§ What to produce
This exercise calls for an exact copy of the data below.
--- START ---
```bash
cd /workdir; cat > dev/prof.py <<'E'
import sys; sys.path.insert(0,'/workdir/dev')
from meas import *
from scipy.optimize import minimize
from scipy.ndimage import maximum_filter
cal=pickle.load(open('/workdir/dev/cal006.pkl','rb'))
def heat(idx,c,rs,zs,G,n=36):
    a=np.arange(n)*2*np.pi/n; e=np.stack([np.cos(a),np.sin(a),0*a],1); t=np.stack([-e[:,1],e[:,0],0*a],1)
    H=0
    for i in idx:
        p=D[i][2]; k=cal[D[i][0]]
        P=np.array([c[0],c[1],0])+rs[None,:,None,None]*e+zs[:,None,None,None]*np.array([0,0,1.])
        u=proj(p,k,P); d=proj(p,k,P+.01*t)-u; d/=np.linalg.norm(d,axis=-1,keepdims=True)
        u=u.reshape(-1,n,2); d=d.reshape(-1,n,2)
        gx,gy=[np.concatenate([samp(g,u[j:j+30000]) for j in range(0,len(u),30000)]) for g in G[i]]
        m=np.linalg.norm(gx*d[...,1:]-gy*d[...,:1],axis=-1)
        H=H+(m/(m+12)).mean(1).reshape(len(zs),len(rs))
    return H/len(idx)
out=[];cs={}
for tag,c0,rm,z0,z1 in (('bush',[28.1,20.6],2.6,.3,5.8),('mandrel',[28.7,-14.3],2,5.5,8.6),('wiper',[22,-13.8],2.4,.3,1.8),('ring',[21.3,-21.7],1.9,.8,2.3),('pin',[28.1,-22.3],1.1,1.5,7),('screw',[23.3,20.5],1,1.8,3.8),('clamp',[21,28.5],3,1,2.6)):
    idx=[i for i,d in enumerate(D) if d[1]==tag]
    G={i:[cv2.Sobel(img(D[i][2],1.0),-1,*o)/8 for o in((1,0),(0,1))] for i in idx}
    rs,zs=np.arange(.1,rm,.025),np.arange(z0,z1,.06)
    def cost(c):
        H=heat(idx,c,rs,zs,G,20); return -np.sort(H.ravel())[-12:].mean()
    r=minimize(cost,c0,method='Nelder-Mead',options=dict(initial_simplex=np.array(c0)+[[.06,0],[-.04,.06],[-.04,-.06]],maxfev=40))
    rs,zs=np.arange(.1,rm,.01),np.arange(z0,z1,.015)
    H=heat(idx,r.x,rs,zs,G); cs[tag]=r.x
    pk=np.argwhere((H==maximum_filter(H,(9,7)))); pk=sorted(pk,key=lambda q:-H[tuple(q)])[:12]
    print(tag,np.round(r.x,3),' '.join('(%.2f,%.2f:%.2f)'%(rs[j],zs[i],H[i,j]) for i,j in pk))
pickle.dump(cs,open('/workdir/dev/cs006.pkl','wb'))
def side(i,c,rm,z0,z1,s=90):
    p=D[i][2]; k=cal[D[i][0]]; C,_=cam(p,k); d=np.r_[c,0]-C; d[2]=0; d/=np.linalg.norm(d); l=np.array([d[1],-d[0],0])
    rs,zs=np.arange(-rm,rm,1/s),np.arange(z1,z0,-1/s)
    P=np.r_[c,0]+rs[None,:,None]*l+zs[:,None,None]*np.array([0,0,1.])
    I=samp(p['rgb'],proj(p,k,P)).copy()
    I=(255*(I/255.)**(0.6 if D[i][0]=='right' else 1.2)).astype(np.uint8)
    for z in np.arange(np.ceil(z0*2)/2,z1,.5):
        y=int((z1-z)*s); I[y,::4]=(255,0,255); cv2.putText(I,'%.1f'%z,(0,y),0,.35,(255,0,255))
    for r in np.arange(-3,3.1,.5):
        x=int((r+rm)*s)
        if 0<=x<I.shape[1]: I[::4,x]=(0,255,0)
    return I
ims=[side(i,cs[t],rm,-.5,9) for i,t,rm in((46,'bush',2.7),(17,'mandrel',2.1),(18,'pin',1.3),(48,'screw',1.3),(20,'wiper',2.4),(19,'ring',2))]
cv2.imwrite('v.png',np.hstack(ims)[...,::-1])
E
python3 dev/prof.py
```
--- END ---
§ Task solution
```bash
cd /workdir; cat > dev/prof.py <<'E'
import sys; sys.path.insert(0,'/workdir/dev')
from meas import *
from scipy.optimize import minimize
from scipy.ndimage import maximum_filter
cal=pickle.load(open('/workdir/dev/cal006.pkl','rb'))
def heat(idx,c,rs,zs,G,n=36):
    a=np.arange(n)*2*np.pi/n; e=np.stack([np.cos(a),np.sin(a),0*a],1); t=np.stack([-e[:,1],e[:,0],0*a],1)
    H=0
    for i in idx:
        p=D[i][2]; k=cal[D[i][0]]
        P=np.array([c[0],c[1],0])+rs[None,:,None,None]*e+zs[:,None,None,None]*np.array([0,0,1.])
        u=proj(p,k,P); d=proj(p,k,P+.01*t)-u; d/=np.linalg.norm(d,axis=-1,keepdims=True)
        u=u.reshape(-1,n,2); d=d.reshape(-1,n,2)
        gx,gy=[np.concatenate([samp(g,u[j:j+30000]) for j in range(0,len(u),30000)]) for g in G[i]]
        m=np.linalg.norm(gx*d[...,1:]-gy*d[...,:1],axis=-1)
        H=H+(m/(m+12)).mean(1).reshape(len(zs),len(rs))
    return H/len(idx)
out=[];cs={}
for tag,c0,rm,z0,z1 in (('bush',[28.1,20.6],2.6,.3,5.8),('mandrel',[28.7,-14.3],2,5.5,8.6),('wiper',[22,-13.8],2.4,.3,1.8),('ring',[21.3,-21.7],1.9,.8,2.3),('pin',[28.1,-22.3],1.1,1.5,7),('screw',[23.3,20.5],1,1.8,3.8),('clamp',[21,28.5],3,1,2.6)):
    idx=[i for i,d in enumerate(D) if d[1]==tag]
    G={i:[cv2.Sobel(img(D[i][2],1.0),-1,*o)/8 for o in((1,0),(0,1))] for i in idx}
    rs,zs=np.arange(.1,rm,.025),np.arange(z0,z1,.06)
    def cost(c):
        H=heat(idx,c,rs,zs,G,20); return -np.sort(H.ravel())[-12:].mean()
    r=minimize(cost,c0,method='Nelder-Mead',options=dict(initial_simplex=np.array(c0)+[[.06,0],[-.04,.06],[-.04,-.06]],maxfev=40))
    rs,zs=np.arange(.1,rm,.01),np.arange(z0,z1,.015)
    H=heat(idx,r.x,rs,zs,G); cs[tag]=r.x
    pk=np.argwhere((H==maximum_filter(H,(9,7)))); pk=sorted(pk,key=lambda q:-H[tuple(q)])[:12]
    print(tag,np.round(r.x,3),' '.join('(%.2f,%.2f:%.2f)'%(rs[j],zs[i],H[i,j]) for i,j in pk))
pickle.dump(cs,open('/workdir/dev/cs006.pkl','wb'))
def side(i,c,rm,z0,z1,s=90):
    p=D[i][2]; k=cal[D[i][0]]; C,_=cam(p,k); d=np.r_[c,0]-C; d[2]=0; d/=np.linalg.norm(d); l=np.array([d[1],-d[0],0])
    rs,zs=np.arange(-rm,rm,1/s),np.arange(z1,z0,-1/s)
    P=np.r_[c,0]+rs[None,:,None]*l+zs[:,None,None]*np.array([0,0,1.])
    I=samp(p['rgb'],proj(p,k,P)).copy()
    I=(255*(I/255.)**(0.6 if D[i][0]=='right' else 1.2)).astype(np.uint8)
    for z in np.arange(np.ceil(z0*2)/2,z1,.5):
        y=int((z1-z)*s); I[y,::4]=(255,0,255); cv2.putText(I,'%.1f'%z,(0,y),0,.35,(255,0,255))
    for r in np.arange(-3,3.1,.5):
        x=int((r+rm)*s)
        if 0<=x<I.shape[1]: I[::4,x]=(0,255,0)
    return I
ims=[side(i,cs[t],rm,-.5,9) for i,t,rm in((46,'bush',2.7),(17,'mandrel',2.1),(18,'pin',1.3),(48,'screw',1.3),(20,'wiper',2.4),(19,'ring',2))]
cv2.imwrite('v.png',np.hstack(ims)[...,::-1])
E
python3 dev/prof.py
```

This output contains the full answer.